If a member which is a corporation wishes to appoint a proxy to attend and vote at the meeting, Note 3 above shall be applicable.
- Where there are joint registered holders of any share(s), any one of such joint holders may attend and vote at the EGM or at any adjourned meeting thereof (as the case may be), either personally or by proxy, in respect of such share(s) as if he/she was solely entitled thereto, but if more than one of such joint holders are present at the EGM or at any adjourned meeting thereof (as the case may be), personally or by proxy, that one of the said persons so present whose name stands first on the register of members of the Company in respect of such share(s) shall alone be entitled to vote in respect thereof.

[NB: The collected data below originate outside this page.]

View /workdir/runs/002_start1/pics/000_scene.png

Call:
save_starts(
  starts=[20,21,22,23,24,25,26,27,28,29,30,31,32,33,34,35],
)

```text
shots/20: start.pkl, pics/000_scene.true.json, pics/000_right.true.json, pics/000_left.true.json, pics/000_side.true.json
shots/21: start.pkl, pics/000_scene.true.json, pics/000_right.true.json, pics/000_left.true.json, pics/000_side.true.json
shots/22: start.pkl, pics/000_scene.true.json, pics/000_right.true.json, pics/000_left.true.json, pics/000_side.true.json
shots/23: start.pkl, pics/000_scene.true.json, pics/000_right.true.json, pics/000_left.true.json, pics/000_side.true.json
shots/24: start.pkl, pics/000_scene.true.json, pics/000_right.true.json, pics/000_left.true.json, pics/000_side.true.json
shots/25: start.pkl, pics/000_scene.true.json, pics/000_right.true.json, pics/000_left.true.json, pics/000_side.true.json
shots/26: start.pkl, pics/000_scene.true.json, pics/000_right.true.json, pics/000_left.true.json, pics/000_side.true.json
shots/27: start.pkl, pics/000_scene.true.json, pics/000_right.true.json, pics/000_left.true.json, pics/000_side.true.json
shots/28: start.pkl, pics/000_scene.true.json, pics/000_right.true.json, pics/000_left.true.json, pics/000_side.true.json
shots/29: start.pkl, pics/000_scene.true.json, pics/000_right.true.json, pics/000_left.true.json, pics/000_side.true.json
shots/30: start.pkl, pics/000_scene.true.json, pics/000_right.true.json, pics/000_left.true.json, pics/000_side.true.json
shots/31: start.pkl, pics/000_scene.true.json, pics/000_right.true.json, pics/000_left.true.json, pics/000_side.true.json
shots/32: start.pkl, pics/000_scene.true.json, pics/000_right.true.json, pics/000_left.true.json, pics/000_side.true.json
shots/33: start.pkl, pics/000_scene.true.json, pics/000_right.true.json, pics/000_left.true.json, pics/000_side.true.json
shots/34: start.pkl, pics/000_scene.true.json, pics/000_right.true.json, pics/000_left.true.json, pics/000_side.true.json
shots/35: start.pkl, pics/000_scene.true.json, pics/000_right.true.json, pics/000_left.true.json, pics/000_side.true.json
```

As at the date of this announcement, the Board comprises Mr. Qu Jiguang, Mr. Wang Xianjun and Mr. Su Xuejun as executive Directors, and Mr. Wang Yibing, Mr. Leung Chong Shun and Mr. Chow Kwok Wai as independent non-executive Directors.
The Directors jointly and severally accept full responsibility for the accuracy of the information contained in this announcement and confirm, having made all reasonable enquiries, that to the best of their knowledge, opinions expressed in this announcement have been arrived at after due and careful consideration and there are no other facts not contained in this announcement the omission of which would make any statements in this announcement misleading.